Question

What is the equation of the straight line which passes through (3, 4) and the sum of whose x-intercept and y-intercept is 14 ?

(a) 4x + 3y = 24 

(b) x + y = 14 

(c) 4x – 3y = 0 

(d) 3x + 4y = 25

Answer 1

(a) 4x + 3y = 24 

Let the x-intercept = a.

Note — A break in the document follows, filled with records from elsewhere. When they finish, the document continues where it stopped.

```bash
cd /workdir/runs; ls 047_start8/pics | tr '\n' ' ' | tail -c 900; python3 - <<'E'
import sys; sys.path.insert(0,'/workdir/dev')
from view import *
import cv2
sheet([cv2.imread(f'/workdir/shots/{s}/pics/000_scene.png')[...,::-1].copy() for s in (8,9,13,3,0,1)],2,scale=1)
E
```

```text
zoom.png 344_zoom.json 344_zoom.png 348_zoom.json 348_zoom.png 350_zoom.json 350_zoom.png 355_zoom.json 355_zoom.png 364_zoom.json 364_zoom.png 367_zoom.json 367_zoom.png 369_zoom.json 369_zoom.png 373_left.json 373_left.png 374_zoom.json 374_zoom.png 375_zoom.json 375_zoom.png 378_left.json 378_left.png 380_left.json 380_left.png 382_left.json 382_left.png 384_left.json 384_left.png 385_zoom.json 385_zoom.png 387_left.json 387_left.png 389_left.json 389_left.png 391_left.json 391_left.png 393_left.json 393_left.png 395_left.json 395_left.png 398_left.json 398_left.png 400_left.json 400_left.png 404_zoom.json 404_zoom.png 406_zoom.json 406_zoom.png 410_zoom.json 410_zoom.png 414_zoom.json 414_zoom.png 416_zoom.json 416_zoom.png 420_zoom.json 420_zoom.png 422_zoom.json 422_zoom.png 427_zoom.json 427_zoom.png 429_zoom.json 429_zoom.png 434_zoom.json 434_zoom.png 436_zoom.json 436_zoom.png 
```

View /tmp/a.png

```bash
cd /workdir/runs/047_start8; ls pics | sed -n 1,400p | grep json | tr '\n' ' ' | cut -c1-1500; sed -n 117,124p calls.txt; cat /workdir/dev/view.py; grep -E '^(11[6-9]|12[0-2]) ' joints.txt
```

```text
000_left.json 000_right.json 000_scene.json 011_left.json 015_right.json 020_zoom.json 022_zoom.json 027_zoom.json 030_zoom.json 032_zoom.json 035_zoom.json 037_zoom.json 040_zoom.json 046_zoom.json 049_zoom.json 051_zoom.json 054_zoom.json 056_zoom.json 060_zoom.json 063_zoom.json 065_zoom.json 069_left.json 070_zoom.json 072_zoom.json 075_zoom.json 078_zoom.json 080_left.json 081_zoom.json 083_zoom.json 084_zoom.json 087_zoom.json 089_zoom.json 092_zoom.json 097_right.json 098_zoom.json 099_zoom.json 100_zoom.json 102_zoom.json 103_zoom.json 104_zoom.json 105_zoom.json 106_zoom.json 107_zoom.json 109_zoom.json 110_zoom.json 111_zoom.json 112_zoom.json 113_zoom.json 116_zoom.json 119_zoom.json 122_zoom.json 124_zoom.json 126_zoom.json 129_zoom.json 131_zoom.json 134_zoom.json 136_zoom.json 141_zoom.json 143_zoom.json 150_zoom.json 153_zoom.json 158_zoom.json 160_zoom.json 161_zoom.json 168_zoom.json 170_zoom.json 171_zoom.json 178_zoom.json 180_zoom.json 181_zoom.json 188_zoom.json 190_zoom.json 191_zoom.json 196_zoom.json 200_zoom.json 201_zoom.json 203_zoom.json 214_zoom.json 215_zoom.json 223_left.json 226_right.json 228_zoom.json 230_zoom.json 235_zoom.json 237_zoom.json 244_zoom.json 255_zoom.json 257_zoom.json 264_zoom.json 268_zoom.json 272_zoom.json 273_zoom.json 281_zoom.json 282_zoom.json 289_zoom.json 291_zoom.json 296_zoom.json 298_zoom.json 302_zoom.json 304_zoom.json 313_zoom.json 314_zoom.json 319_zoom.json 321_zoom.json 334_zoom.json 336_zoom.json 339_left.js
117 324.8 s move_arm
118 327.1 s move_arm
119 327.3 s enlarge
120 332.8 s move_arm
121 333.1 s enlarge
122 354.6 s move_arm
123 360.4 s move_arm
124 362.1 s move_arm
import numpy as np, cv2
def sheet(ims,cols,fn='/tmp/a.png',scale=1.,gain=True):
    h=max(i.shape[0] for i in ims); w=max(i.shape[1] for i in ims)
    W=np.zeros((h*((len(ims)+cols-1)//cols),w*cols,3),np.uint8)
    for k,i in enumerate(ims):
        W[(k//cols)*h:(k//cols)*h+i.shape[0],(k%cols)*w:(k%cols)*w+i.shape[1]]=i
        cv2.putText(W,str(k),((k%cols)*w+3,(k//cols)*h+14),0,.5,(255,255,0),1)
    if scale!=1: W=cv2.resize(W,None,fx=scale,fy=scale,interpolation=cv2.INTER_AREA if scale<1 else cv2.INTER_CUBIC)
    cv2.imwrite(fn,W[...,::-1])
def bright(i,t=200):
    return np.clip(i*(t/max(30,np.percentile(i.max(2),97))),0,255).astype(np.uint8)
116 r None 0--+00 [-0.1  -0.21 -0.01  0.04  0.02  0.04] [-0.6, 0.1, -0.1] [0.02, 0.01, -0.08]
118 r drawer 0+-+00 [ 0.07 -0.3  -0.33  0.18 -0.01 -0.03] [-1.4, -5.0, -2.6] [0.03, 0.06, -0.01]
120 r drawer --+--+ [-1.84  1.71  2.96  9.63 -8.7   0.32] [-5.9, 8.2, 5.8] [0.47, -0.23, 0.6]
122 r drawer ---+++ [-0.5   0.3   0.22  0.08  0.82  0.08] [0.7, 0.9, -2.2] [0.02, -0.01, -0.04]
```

Then, y-intercept = 14 – a 

∴ Eqn of the straight line is \(\frac{x}{a}\) + \(\frac{y}{14-a}\) = 1

Since it passes through (3, 4), so

\(\frac{3}{a}\) + \(\frac{4}{14-a}\) = 1

⇒ 3(14 – a) + 4a = a (14 – a) 

⇒ 42 – 3a + 4a = 14a – a² 

⇒ a² – 13a + 42 = 0 

⇒ (a – 7) (a – 6) = 0 ⇒ a = 7 or 6. 

∴ Eqn is \(\frac{x}{7}\) + \(\frac{y}{7}\) = 1 ⇒ x + y = 7

or \(\frac{x}{6}\) + \(\frac{y}{8}\) = 1 ⇒ 8x + 6y = 48 ⇒ 4x + 3y = 24.